Mobilisés contre ce qu’ils estiment être une application précipitée de la réforme des rythmes scolaires, ils dénoncent - comme ailleurs - la qualité des TAP proposées, le recrutement au rabais de vacataires, la désorganisation générale et la fatigue des enfants qui en résulte. « Nous ne pouvons plus accepter que nos enfants servent de cobayes et subissent les dysfonctionnements récurrents liés à un manque d’organisation », mentionne le tract diffusé par les organisateurs.

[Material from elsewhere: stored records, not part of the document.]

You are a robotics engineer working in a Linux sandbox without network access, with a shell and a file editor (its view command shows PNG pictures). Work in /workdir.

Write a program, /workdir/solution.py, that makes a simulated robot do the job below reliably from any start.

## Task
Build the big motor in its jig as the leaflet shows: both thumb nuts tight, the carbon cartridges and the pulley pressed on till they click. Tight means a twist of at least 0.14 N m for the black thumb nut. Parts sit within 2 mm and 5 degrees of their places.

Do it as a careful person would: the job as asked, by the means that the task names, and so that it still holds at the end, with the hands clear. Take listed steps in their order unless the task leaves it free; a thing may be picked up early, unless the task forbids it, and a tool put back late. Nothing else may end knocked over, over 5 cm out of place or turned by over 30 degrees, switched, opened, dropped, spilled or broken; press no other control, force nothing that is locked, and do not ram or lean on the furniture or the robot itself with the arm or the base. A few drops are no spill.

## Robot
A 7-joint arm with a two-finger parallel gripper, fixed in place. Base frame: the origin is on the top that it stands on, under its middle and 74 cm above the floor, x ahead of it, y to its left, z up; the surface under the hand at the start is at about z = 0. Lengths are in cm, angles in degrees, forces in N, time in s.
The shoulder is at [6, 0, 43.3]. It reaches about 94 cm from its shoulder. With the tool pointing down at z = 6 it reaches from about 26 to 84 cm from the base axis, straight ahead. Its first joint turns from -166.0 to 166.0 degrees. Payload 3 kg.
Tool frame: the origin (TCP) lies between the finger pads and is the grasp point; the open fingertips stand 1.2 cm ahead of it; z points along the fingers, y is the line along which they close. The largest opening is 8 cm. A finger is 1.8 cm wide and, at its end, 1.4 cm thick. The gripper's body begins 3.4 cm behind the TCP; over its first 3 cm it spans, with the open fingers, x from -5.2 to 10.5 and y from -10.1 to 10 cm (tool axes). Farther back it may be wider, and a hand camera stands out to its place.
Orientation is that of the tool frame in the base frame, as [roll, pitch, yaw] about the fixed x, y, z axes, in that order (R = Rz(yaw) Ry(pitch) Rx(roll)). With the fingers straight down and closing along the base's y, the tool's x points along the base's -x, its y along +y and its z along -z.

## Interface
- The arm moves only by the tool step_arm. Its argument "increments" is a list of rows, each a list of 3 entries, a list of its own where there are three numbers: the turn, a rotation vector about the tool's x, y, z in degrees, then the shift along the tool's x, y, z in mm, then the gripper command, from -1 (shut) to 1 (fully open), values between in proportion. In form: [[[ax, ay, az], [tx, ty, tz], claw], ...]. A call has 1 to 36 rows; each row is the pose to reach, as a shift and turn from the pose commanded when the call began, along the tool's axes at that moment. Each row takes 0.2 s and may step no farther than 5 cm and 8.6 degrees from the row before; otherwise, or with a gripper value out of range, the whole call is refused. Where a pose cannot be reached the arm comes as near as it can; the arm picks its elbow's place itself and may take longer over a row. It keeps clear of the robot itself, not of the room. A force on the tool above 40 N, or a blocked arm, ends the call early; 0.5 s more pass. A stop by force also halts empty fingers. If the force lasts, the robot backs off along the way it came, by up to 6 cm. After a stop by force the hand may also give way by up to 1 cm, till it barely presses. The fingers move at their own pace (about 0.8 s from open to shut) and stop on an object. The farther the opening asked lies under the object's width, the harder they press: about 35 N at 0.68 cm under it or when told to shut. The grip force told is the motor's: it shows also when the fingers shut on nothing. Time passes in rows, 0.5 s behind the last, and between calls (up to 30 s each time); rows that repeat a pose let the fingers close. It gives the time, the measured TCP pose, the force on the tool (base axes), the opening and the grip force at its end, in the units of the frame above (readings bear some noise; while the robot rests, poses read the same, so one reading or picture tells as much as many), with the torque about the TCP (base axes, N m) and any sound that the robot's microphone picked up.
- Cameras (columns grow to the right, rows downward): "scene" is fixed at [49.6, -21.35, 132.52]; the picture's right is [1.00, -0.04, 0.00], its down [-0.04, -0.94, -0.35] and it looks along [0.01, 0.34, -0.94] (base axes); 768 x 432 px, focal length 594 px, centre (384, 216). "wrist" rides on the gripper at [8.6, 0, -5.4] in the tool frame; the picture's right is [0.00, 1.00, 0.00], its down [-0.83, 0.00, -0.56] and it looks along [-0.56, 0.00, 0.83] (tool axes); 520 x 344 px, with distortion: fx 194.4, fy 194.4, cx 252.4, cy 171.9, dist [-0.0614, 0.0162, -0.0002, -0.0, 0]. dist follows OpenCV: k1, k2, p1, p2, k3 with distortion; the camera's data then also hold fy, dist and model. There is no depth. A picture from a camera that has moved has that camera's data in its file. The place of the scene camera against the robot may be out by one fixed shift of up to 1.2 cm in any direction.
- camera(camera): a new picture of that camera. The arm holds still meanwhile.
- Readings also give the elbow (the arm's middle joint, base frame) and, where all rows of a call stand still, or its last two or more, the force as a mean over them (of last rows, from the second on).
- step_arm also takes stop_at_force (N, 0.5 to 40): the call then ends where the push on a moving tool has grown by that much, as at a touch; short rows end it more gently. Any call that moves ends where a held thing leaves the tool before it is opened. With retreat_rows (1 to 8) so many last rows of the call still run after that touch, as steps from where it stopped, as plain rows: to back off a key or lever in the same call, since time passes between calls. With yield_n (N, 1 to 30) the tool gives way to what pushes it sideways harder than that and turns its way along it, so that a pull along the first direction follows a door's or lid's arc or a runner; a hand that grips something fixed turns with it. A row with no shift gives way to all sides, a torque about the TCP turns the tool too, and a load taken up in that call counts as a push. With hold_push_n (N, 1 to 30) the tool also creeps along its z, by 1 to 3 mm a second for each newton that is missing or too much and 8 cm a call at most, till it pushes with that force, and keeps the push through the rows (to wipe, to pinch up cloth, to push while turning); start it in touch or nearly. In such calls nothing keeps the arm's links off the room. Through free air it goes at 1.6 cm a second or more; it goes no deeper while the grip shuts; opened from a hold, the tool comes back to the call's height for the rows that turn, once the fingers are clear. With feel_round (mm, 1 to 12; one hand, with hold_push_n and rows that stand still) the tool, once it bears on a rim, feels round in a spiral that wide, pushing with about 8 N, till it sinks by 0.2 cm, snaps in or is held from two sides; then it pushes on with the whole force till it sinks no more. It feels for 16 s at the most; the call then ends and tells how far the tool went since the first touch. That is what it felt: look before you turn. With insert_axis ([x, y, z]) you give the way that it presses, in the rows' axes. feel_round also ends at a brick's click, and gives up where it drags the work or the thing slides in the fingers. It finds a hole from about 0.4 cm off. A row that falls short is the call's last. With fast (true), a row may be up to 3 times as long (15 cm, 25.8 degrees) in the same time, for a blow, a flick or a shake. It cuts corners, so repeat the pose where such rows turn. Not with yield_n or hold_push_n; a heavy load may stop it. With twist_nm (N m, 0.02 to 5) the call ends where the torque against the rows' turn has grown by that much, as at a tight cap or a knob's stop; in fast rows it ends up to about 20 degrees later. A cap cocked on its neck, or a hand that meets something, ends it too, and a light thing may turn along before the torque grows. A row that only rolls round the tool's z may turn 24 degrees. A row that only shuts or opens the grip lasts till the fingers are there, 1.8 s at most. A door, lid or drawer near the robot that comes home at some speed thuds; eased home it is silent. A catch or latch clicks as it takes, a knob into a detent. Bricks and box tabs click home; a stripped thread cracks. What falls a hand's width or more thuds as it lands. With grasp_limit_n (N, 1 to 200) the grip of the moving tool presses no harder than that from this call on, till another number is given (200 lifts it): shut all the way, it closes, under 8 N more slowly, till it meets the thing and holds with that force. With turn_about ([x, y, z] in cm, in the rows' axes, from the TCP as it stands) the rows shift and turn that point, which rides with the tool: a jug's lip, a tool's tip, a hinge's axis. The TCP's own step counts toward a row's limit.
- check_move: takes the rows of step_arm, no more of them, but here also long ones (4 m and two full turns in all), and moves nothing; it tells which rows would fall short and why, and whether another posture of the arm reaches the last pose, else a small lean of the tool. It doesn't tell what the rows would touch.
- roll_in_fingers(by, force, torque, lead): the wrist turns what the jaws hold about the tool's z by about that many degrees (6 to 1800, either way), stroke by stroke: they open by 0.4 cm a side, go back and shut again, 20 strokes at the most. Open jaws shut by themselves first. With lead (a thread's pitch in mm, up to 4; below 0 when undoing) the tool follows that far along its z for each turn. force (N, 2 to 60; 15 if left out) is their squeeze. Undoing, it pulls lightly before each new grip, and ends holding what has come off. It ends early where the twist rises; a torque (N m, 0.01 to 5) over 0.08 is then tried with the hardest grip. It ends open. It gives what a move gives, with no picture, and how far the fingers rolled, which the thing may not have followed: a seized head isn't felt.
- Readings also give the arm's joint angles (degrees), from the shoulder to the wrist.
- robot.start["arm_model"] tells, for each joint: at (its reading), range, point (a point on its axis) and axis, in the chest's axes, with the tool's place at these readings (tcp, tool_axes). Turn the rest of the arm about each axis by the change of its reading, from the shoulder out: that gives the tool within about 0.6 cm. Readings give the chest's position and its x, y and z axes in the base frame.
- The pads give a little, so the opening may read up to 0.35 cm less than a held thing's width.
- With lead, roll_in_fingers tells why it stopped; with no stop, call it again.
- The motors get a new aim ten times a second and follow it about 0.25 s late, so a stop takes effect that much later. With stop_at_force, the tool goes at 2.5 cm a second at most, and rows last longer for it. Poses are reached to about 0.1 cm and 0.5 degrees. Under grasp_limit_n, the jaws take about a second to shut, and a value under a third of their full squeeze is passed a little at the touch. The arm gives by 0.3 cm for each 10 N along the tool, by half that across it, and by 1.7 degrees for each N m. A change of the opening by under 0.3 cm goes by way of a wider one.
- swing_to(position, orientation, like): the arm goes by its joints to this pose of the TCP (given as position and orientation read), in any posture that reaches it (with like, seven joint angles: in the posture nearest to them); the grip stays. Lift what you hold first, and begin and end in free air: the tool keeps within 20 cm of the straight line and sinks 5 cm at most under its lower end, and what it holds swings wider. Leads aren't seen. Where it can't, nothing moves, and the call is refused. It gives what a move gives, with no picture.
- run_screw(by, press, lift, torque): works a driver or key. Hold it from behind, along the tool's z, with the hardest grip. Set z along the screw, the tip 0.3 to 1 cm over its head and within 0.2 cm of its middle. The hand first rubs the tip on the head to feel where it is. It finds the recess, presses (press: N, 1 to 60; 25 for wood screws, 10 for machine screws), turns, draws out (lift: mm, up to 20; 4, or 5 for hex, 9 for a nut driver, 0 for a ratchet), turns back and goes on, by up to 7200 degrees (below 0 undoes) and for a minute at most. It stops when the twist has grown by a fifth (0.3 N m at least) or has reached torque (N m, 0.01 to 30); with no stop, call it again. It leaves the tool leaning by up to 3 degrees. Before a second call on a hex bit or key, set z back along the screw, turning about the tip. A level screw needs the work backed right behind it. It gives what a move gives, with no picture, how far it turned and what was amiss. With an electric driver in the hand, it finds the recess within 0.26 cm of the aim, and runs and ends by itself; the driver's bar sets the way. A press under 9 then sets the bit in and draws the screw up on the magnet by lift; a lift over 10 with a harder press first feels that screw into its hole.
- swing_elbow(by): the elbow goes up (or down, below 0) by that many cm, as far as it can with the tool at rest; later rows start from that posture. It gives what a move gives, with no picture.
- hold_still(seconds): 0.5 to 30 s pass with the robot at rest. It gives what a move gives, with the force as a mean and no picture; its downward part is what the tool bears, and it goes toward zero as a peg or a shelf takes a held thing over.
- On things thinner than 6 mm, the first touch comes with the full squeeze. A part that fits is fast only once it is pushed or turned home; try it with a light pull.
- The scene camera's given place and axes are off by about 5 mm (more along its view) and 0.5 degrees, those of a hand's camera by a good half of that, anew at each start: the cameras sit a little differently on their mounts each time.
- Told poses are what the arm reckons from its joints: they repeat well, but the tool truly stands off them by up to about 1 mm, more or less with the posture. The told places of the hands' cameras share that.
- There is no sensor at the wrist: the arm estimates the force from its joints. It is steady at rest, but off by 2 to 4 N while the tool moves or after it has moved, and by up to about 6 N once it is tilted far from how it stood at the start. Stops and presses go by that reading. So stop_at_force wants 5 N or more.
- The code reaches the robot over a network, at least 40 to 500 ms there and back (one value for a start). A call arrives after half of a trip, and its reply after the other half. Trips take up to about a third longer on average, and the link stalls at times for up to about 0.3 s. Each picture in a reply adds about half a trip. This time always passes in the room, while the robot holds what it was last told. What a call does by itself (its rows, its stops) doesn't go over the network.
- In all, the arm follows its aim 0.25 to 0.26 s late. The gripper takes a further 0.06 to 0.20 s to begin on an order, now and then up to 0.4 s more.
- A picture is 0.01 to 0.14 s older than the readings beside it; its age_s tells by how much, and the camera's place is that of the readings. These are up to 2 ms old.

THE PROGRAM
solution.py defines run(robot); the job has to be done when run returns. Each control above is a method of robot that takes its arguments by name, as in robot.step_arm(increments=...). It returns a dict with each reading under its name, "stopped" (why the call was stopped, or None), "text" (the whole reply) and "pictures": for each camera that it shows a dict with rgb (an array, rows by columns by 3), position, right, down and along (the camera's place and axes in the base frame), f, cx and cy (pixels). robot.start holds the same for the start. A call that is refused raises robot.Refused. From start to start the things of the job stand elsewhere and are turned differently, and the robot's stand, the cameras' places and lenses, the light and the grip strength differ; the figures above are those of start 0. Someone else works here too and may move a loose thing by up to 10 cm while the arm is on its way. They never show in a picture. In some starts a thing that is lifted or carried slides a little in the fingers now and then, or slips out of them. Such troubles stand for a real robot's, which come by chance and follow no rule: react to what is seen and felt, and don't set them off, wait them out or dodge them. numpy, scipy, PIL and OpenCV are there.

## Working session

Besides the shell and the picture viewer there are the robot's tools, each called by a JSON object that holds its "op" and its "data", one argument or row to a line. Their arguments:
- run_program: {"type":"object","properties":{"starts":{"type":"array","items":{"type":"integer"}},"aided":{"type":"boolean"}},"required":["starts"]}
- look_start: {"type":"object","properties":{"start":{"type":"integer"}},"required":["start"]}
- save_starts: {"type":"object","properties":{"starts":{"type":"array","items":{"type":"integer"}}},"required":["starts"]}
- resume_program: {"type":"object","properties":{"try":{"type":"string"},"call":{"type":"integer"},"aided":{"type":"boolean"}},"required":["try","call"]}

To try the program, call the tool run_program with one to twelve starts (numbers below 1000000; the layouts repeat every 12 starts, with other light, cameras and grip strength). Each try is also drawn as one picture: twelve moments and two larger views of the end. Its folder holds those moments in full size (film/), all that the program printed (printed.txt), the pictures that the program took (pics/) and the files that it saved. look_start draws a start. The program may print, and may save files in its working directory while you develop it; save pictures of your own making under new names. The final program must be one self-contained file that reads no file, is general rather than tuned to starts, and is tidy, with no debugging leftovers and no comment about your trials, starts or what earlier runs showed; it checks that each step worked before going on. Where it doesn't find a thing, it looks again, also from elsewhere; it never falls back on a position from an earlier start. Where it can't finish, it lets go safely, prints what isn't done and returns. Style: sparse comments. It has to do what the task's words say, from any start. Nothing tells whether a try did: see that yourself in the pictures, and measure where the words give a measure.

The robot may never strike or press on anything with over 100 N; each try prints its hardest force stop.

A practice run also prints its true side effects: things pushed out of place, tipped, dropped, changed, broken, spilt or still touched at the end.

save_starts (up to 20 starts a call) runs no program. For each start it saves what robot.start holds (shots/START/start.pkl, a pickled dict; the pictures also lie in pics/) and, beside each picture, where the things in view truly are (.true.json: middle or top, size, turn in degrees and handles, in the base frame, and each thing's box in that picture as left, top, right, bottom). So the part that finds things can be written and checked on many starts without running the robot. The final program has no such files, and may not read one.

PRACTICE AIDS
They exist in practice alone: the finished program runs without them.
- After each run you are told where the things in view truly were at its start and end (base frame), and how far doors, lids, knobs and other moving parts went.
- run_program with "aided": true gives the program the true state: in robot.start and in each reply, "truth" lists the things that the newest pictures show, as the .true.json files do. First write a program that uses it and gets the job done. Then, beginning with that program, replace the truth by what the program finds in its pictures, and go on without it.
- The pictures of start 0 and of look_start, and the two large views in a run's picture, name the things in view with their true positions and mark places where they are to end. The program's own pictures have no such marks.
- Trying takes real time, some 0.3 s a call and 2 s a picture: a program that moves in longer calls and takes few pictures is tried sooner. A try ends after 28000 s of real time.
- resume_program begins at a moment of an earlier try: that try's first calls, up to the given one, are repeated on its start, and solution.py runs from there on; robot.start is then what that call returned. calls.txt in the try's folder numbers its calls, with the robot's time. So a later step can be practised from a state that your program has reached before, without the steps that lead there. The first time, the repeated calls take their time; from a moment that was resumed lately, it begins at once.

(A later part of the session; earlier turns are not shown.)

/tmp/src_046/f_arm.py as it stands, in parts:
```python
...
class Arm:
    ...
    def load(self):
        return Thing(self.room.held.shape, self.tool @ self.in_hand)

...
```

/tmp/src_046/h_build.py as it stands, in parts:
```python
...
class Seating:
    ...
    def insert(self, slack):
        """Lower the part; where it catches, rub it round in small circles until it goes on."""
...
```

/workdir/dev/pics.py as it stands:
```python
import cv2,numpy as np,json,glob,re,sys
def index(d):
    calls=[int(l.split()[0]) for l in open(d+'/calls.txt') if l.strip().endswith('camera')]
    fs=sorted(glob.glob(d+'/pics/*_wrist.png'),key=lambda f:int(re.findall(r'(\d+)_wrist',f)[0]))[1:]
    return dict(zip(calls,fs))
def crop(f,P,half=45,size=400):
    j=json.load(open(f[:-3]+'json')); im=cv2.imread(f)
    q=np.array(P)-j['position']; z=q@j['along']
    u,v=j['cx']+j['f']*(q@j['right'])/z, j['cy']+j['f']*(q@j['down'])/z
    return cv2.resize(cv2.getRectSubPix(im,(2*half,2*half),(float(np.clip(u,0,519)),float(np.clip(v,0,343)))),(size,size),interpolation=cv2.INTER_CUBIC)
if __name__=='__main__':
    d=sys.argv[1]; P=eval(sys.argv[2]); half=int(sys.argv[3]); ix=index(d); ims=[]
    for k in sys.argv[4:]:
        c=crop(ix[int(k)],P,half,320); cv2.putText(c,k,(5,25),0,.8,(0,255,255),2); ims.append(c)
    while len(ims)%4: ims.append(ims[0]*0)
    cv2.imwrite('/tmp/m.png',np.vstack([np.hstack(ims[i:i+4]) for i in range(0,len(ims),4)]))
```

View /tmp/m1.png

Au même moment, à quelques mètres de là, la section départementale du syndicat enseignant SNUipp-FO tient une réunion d’information dans le hall de la mairie. La salle est pleine et le climat tendu. Tour à tour, et à quelques rares exceptions près, les enseignants racontent leurs mésaventures et font part de leur inquiétude. Ici aussi, les critiques se concentrent sur le recrutement des vacataires. « Certains n’ont même pas le BAFA [brevet d’aptitude aux fonctions d’animateur], ils sont grossiers et viennent en casquette », déplore une enseignante.
« DE LA GARDERIE »
Du côté des enseignants comme de celui des parents, les activités périscolaires, qui ne constituent rien d’autre qu’une conséquence des changements de rythme et du raccourcissement de la durée journalière de cours, cristallisent l’essentiel des mécontentements. « Ce n’est pas du périscolaire, mais de l’animation, pour ne pas dire de la garderie », lance une enseignante. Les professeurs n’apprécient pas la désacralisation de l’école qui s’insinue par cette réforme. « L’école doit rester l’école, et les activités périscolaires doivent rester périscolaires », enchaîne une autre. Par manque de locaux spécifiques, les TAP ont généralement lieu dans les salles de classes, que les professeurs libèrent avec réticence.
Au-delà des enseignants, ce sont les personnels en charge de l’organisation de ces activités qui affichent leur détresse. Thomas*, « responsable TAP » d’une école bondynoise qui a préféré garder l’anonymat, s’exaspère des cafouillages qu’il a observés depuis la rentrée. « Je n’en peux plus d’avoir tous les soirs des enfants à qui je demande de patienter pour commencer des activités, alors qu’on ne leur propose rien. »
A 15h45, raconte Thomas, c’est la marée humaine dans la cour de l’école, et les nouveaux vacataires sont rarement opérationnels. « Je n’en peux plus des vacataires qui ont 5 minutes de retard, ou qui ne viennent pas et ne préviennent pas. Certains arrivent en survêtement, ne savent pas expliquer leur activité aux enfants et sont complètement incapables de tenir une classe. » Tous les jours, entre 10 % et 30 % des enfants inscrits lui restent sur les bras. « On les met devant une pseudo-vidéo parce qu’on n’est pas assez pour leur proposer autre chose. » A moins qu’il ne s’agisse d’un manque de matériel : les parents évoquent, eux, un atelier « roller »... sans roller.
Au niveau de l’ensemble des écoles de Bondy, ils seraient déjà quatre responsables de TAP à s’être déchargés de leur fonction. « On s’est pris une grosse claque par rapport à ce qui était prévu », se lamente Thomas.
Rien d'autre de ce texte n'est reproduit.